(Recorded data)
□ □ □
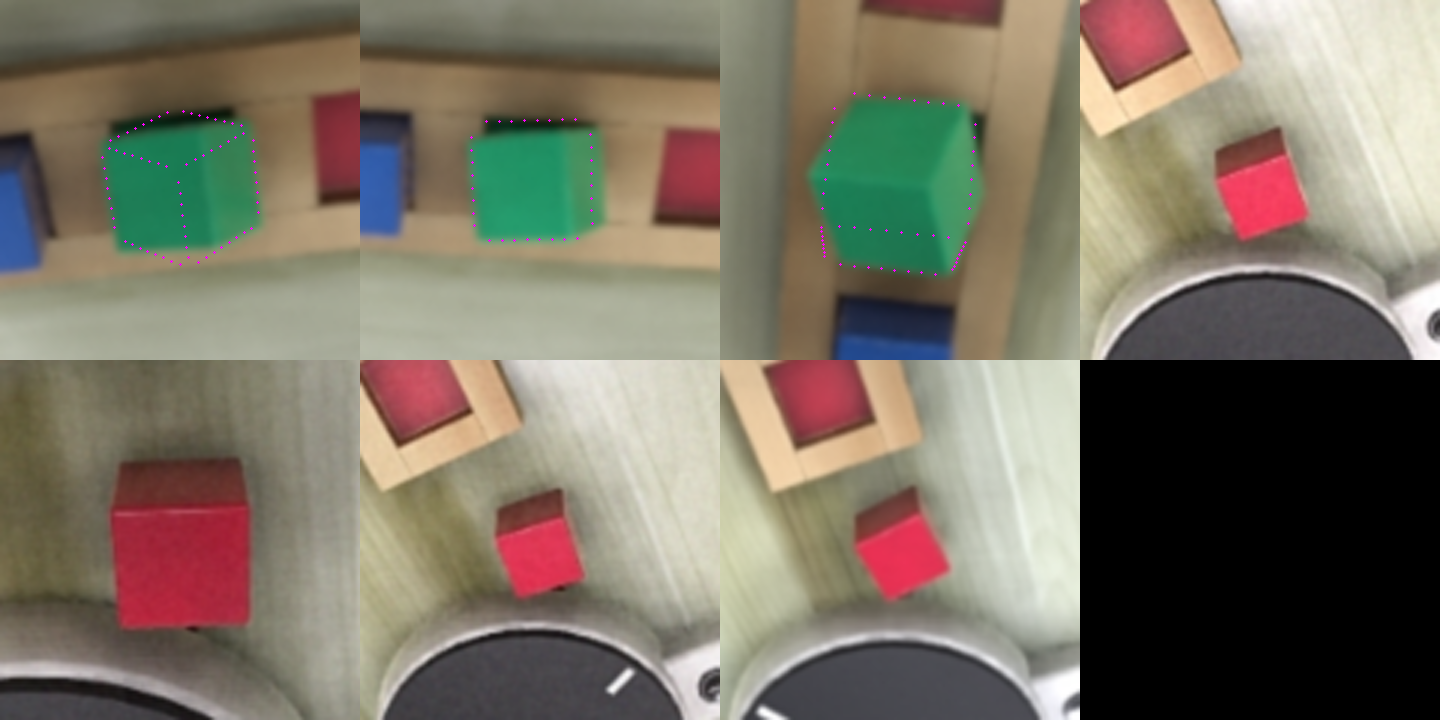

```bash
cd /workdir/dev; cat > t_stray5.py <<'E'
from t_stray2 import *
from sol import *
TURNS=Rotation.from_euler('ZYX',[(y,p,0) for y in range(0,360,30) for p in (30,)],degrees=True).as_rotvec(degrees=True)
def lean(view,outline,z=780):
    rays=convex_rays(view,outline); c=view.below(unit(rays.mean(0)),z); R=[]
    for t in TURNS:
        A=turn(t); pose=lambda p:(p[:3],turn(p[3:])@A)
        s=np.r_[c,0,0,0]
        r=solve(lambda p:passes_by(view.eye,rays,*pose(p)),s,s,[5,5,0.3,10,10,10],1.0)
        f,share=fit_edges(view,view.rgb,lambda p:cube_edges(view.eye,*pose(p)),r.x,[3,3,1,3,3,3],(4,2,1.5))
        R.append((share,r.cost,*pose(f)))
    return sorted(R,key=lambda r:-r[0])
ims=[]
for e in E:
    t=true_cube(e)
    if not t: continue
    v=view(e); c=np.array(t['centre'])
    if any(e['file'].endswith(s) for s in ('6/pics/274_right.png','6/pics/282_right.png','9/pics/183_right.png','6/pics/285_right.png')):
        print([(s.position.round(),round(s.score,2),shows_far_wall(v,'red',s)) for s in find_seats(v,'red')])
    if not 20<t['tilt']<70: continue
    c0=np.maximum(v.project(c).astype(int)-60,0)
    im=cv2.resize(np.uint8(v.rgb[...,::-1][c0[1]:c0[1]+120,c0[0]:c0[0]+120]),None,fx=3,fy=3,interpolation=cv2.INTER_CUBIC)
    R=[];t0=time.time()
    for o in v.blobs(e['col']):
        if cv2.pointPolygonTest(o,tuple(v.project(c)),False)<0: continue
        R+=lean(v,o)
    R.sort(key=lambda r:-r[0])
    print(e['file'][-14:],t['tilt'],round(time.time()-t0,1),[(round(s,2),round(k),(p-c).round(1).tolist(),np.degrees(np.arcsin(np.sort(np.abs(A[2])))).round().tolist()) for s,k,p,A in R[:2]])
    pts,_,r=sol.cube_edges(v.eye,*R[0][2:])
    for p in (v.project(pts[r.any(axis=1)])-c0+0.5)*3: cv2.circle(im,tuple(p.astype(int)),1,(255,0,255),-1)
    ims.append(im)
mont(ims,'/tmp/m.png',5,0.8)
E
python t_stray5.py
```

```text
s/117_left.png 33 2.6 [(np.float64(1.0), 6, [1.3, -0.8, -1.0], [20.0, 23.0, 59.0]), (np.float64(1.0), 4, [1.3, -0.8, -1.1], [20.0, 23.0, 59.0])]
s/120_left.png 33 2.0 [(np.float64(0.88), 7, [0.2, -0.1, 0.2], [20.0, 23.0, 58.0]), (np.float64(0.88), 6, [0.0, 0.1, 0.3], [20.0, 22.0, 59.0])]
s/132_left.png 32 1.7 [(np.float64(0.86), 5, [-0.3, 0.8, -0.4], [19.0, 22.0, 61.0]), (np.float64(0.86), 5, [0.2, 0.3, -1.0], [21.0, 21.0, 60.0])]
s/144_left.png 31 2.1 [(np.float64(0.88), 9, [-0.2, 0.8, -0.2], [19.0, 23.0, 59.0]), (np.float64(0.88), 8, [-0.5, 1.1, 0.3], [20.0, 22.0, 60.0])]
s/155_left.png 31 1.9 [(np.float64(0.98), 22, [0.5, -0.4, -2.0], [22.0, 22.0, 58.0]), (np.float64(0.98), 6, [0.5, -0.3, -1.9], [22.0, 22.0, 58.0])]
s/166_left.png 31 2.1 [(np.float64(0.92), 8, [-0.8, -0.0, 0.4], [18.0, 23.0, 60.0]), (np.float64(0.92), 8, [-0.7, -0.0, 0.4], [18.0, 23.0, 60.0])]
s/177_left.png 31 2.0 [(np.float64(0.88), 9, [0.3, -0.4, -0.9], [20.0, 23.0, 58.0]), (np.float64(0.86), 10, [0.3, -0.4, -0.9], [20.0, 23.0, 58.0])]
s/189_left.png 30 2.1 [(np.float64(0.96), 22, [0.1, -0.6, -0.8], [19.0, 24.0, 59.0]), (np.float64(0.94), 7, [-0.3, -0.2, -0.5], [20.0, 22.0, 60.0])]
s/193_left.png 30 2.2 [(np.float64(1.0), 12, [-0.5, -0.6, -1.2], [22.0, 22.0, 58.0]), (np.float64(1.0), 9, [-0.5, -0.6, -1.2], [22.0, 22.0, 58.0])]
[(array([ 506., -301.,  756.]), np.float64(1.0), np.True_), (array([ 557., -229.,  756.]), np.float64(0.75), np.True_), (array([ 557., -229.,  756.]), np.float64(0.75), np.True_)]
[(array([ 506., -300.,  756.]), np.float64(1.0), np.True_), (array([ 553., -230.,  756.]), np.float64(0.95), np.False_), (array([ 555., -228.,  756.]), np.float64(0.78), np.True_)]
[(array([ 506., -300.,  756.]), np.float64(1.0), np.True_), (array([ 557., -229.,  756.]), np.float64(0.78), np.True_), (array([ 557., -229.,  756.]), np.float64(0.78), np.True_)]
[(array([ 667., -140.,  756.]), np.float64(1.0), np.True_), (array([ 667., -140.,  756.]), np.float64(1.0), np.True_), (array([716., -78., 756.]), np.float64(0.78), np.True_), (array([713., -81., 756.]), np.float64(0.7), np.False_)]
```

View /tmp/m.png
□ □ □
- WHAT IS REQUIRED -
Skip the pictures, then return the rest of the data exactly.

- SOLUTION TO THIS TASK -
```bash
cd /workdir/dev; cat > t_stray5.py <<'E'
from t_stray2 import *
from sol import *
TURNS=Rotation.from_euler('ZYX',[(y,p,0) for y in range(0,360,30) for p in (30,)],degrees=True).as_rotvec(degrees=True)
def lean(view,outline,z=780):
    rays=convex_rays(view,outline); c=view.below(unit(rays.mean(0)),z); R=[]
    for t in TURNS:
        A=turn(t); pose=lambda p:(p[:3],turn(p[3:])@A)
        s=np.r_[c,0,0,0]
        r=solve(lambda p:passes_by(view.eye,rays,*pose(p)),s,s,[5,5,0.3,10,10,10],1.0)
        f,share=fit_edges(view,view.rgb,lambda p:cube_edges(view.eye,*pose(p)),r.x,[3,3,1,3,3,3],(4,2,1.5))
        R.append((share,r.cost,*pose(f)))
    return sorted(R,key=lambda r:-r[0])
ims=[]
for e in E:
    t=true_cube(e)
    if not t: continue
    v=view(e); c=np.array(t['centre'])
    if any(e['file'].endswith(s) for s in ('6/pics/274_right.png','6/pics/282_right.png','9/pics/183_right.png','6/pics/285_right.png')):
        print([(s.position.round(),round(s.score,2),shows_far_wall(v,'red',s)) for s in find_seats(v,'red')])
    if not 20<t['tilt']<70: continue
    c0=np.maximum(v.project(c).astype(int)-60,0)
    im=cv2.resize(np.uint8(v.rgb[...,::-1][c0[1]:c0[1]+120,c0[0]:c0[0]+120]),None,fx=3,fy=3,interpolation=cv2.INTER_CUBIC)
    R=[];t0=time.time()
    for o in v.blobs(e['col']):
        if cv2.pointPolygonTest(o,tuple(v.project(c)),False)<0: continue
        R+=lean(v,o)
    R.sort(key=lambda r:-r[0])
    print(e['file'][-14:],t['tilt'],round(time.time()-t0,1),[(round(s,2),round(k),(p-c).round(1).tolist(),np.degrees(np.arcsin(np.sort(np.abs(A[2])))).round().tolist()) for s,k,p,A in R[:2]])
    pts,_,r=sol.cube_edges(v.eye,*R[0][2:])
    for p in (v.project(pts[r.any(axis=1)])-c0+0.5)*3: cv2.circle(im,tuple(p.astype(int)),1,(255,0,255),-1)
    ims.append(im)
mont(ims,'/tmp/m.png',5,0.8)
E
python t_stray5.py
```

```text
s/117_left.png 33 2.6 [(np.float64(1.0), 6, [1.3, -0.8, -1.0], [20.0, 23.0, 59.0]), (np.float64(1.0), 4, [1.3, -0.8, -1.1], [20.0, 23.0, 59.0])]
s/120_left.png 33 2.0 [(np.float64(0.88), 7, [0.2, -0.1, 0.2], [20.0, 23.0, 58.0]), (np.float64(0.88), 6, [0.0, 0.1, 0.3], [20.0, 22.0, 59.0])]
s/132_left.png 32 1.7 [(np.float64(0.86), 5, [-0.3, 0.8, -0.4], [19.0, 22.0, 61.0]), (np.float64(0.86), 5, [0.2, 0.3, -1.0], [21.0, 21.0, 60.0])]
s/144_left.png 31 2.1 [(np.float64(0.88), 9, [-0.2, 0.8, -0.2], [19.0, 23.0, 59.0]), (np.float64(0.88), 8, [-0.5, 1.1, 0.3], [20.0, 22.0, 60.0])]
s/155_left.png 31 1.9 [(np.float64(0.98), 22, [0.5, -0.4, -2.0], [22.0, 22.0, 58.0]), (np.float64(0.98), 6, [0.5, -0.3, -1.9], [22.0, 22.0, 58.0])]
s/166_left.png 31 2.1 [(np.float64(0.92), 8, [-0.8, -0.0, 0.4], [18.0, 23.0, 60.0]), (np.float64(0.92), 8, [-0.7, -0.0, 0.4], [18.0, 23.0, 60.0])]
s/177_left.png 31 2.0 [(np.float64(0.88), 9, [0.3, -0.4, -0.9], [20.0, 23.0, 58.0]), (np.float64(0.86), 10, [0.3, -0.4, -0.9], [20.0, 23.0, 58.0])]
s/189_left.png 30 2.1 [(np.float64(0.96), 22, [0.1, -0.6, -0.8], [19.0, 24.0, 59.0]), (np.float64(0.94), 7, [-0.3, -0.2, -0.5], [20.0, 22.0, 60.0])]
s/193_left.png 30 2.2 [(np.float64(1.0), 12, [-0.5, -0.6, -1.2], [22.0, 22.0, 58.0]), (np.float64(1.0), 9, [-0.5, -0.6, -1.2], [22.0, 22.0, 58.0])]
[(array([ 506., -301.,  756.]), np.float64(1.0), np.True_), (array([ 557., -229.,  756.]), np.float64(0.75), np.True_), (array([ 557., -229.,  756.]), np.float64(0.75), np.True_)]
[(array([ 506., -300.,  756.]), np.float64(1.0), np.True_), (array([ 553., -230.,  756.]), np.float64(0.95), np.False_), (array([ 555., -228.,  756.]), np.float64(0.78), np.True_)]
[(array([ 506., -300.,  756.]), np.float64(1.0), np.True_), (array([ 557., -229.,  756.]), np.float64(0.78), np.True_), (array([ 557., -229.,  756.]), np.float64(0.78), np.True_)]
[(array([ 667., -140.,  756.]), np.float64(1.0), np.True_), (array([ 667., -140.,  756.]), np.float64(1.0), np.True_), (array([716., -78., 756.]), np.float64(0.78), np.True_), (array([713., -81., 756.]), np.float64(0.7), np.False_)]
```

View /tmp/m.png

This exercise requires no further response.